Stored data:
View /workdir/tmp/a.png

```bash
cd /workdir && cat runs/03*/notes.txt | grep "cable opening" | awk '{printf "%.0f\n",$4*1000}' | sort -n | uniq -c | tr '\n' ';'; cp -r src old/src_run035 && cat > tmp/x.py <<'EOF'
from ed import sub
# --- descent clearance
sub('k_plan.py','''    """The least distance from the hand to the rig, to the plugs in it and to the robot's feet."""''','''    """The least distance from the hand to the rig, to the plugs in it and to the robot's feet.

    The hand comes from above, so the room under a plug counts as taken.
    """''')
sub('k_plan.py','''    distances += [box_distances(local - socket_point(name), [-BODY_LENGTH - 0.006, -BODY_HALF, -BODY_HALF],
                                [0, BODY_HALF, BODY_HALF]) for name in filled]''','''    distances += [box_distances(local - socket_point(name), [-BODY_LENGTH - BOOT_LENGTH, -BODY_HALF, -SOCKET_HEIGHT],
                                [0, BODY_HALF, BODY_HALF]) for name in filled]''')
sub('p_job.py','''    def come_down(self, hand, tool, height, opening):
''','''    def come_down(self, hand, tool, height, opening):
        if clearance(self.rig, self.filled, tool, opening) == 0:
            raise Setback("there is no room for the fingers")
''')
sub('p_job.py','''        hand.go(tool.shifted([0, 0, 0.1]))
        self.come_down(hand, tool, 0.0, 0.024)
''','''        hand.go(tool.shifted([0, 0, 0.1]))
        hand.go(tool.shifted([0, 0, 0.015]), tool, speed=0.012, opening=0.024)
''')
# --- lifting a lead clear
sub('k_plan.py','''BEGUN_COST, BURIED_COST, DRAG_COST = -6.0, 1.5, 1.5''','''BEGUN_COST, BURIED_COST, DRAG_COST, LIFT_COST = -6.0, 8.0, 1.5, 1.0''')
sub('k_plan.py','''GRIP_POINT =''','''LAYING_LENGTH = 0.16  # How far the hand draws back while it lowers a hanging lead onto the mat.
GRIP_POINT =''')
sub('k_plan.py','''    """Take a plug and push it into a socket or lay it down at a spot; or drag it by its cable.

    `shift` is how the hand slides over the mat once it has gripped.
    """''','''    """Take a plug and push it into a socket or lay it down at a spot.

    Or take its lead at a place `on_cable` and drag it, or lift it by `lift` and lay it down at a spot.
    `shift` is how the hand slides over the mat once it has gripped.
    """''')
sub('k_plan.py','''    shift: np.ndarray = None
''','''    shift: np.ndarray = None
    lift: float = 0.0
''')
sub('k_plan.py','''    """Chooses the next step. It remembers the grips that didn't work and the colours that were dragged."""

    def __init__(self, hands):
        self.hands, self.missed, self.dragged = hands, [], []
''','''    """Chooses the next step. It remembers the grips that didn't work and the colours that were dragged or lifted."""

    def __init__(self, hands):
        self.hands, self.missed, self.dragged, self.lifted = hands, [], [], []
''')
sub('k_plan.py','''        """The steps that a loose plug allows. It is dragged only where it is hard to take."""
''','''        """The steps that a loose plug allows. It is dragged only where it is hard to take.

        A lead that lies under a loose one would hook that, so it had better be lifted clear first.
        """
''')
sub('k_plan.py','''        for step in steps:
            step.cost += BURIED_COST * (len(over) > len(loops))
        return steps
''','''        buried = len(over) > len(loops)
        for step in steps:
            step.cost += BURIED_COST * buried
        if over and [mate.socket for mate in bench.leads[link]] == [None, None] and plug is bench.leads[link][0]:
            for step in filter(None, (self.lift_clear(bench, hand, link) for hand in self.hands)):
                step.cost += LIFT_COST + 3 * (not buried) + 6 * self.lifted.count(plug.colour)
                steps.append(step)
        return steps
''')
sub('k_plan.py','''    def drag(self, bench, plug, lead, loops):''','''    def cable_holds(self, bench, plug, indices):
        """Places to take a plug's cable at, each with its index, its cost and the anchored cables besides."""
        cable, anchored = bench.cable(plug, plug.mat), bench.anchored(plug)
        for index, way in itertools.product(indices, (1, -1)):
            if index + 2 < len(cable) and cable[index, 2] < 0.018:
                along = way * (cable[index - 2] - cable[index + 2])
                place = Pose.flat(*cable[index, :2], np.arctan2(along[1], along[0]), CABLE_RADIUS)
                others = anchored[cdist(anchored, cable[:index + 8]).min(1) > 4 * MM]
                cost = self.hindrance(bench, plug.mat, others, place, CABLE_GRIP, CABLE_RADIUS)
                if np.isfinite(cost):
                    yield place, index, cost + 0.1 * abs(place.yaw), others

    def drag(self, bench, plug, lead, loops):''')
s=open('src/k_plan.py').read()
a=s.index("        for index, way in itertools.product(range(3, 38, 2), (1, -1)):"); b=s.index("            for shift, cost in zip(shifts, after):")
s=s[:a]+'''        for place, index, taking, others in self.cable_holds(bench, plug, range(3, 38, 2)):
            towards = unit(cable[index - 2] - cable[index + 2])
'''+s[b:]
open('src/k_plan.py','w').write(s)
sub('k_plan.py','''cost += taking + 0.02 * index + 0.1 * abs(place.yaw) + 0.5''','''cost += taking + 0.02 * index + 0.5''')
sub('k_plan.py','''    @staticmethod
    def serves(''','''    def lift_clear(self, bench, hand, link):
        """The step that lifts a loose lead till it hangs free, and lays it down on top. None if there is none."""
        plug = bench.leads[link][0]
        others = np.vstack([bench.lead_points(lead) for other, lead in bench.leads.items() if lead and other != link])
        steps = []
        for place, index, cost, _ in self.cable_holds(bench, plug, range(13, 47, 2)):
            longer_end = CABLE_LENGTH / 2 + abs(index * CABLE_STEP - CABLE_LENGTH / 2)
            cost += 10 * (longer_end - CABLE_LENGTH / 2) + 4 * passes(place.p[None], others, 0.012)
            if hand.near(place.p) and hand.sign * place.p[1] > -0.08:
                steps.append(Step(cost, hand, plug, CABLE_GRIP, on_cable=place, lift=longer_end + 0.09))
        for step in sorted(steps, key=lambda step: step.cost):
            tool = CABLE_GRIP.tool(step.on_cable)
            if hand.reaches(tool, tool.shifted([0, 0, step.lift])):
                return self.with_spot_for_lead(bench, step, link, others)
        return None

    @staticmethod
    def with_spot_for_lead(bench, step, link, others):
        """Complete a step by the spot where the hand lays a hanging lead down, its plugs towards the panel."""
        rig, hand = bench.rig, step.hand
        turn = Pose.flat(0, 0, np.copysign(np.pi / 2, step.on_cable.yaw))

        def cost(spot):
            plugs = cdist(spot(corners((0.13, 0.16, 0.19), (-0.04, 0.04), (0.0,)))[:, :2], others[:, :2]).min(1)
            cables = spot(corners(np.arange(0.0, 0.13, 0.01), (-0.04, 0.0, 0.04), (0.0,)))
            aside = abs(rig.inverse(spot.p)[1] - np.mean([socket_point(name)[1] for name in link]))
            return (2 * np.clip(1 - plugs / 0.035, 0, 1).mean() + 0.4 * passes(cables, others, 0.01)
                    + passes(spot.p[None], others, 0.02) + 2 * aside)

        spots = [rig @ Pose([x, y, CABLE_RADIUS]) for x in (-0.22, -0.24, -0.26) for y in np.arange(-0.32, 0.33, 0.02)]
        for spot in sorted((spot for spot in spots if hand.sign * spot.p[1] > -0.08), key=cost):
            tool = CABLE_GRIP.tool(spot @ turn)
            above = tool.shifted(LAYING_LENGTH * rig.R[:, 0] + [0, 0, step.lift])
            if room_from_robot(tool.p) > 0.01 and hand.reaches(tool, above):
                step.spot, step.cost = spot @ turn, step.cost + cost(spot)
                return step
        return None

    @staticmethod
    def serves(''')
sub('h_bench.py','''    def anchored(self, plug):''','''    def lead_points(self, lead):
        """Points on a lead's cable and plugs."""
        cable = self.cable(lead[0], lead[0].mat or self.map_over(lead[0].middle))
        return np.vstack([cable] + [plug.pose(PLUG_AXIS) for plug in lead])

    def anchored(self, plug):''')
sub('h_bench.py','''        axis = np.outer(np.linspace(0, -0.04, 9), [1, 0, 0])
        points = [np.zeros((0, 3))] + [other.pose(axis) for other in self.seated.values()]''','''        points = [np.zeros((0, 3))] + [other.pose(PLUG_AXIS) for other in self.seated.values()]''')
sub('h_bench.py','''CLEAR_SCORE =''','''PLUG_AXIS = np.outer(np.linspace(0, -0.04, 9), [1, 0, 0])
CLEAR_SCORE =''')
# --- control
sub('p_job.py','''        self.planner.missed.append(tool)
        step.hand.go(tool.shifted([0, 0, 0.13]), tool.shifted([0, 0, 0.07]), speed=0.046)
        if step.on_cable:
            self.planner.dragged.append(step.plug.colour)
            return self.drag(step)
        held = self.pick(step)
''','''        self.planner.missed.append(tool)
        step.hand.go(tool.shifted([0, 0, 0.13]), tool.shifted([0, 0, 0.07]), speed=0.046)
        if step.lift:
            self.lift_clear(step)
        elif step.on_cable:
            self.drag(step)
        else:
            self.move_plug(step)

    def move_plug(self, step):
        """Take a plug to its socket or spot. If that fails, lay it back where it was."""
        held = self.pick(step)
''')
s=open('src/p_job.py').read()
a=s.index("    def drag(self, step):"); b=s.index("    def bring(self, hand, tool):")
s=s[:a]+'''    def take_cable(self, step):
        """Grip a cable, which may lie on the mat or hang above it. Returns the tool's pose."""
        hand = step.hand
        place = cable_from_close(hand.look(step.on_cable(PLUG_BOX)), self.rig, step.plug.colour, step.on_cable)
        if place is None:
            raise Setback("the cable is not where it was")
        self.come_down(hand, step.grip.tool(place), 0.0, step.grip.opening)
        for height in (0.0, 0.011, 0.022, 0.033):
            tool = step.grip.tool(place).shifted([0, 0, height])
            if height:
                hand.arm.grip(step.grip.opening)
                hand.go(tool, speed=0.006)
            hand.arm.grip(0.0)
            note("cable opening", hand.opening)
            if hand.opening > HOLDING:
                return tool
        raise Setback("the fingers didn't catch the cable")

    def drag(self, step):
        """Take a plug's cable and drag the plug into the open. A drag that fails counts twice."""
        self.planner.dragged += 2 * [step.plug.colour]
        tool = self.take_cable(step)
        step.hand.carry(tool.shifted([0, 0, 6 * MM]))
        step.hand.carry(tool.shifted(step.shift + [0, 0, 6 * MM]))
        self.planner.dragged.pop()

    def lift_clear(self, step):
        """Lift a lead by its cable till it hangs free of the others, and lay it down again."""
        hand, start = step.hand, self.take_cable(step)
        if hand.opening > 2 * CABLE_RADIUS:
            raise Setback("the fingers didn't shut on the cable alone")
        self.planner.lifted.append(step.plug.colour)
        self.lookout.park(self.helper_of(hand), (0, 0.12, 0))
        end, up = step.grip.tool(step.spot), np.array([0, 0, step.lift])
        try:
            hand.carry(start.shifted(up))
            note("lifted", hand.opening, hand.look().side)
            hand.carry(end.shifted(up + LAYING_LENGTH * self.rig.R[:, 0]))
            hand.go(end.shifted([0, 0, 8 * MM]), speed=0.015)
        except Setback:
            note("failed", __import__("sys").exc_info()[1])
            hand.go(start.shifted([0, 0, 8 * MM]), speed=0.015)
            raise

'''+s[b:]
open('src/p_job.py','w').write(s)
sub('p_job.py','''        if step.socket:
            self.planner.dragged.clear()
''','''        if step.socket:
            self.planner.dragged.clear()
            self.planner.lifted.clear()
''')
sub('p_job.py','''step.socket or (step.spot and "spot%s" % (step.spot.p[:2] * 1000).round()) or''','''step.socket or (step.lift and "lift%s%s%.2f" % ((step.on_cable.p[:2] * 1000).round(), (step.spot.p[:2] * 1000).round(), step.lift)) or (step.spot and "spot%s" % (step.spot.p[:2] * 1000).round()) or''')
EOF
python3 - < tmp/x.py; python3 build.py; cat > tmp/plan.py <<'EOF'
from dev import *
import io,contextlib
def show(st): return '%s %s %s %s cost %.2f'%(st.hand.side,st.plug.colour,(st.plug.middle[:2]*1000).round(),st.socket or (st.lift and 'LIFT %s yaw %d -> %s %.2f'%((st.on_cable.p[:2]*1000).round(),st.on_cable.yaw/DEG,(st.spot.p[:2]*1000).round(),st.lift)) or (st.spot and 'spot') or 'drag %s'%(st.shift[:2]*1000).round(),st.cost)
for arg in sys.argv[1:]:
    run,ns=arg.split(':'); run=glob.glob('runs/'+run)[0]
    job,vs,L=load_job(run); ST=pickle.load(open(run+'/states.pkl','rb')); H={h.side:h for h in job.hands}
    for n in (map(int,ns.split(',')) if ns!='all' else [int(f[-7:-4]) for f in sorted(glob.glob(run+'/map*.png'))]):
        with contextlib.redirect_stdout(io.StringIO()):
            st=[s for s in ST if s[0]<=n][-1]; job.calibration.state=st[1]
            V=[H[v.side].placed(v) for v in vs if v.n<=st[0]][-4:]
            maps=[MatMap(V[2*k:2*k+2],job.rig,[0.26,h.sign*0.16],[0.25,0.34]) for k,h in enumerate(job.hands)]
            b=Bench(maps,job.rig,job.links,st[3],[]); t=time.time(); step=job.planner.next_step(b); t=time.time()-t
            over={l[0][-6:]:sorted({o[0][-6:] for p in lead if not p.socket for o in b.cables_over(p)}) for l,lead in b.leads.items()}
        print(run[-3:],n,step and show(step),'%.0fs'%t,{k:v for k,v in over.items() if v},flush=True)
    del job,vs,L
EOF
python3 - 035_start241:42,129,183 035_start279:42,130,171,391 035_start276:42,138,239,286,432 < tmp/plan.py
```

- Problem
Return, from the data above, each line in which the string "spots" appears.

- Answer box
        spots = [rig @ Pose([x, y, CABLE_RADIUS]) for x in (-0.22, -0.24, -0.26) for y in np.arange(-0.32, 0.33, 0.02)]
        for spot in sorted((spot for spot in spots if hand.sign * spot.p[1] > -0.08), key=cost):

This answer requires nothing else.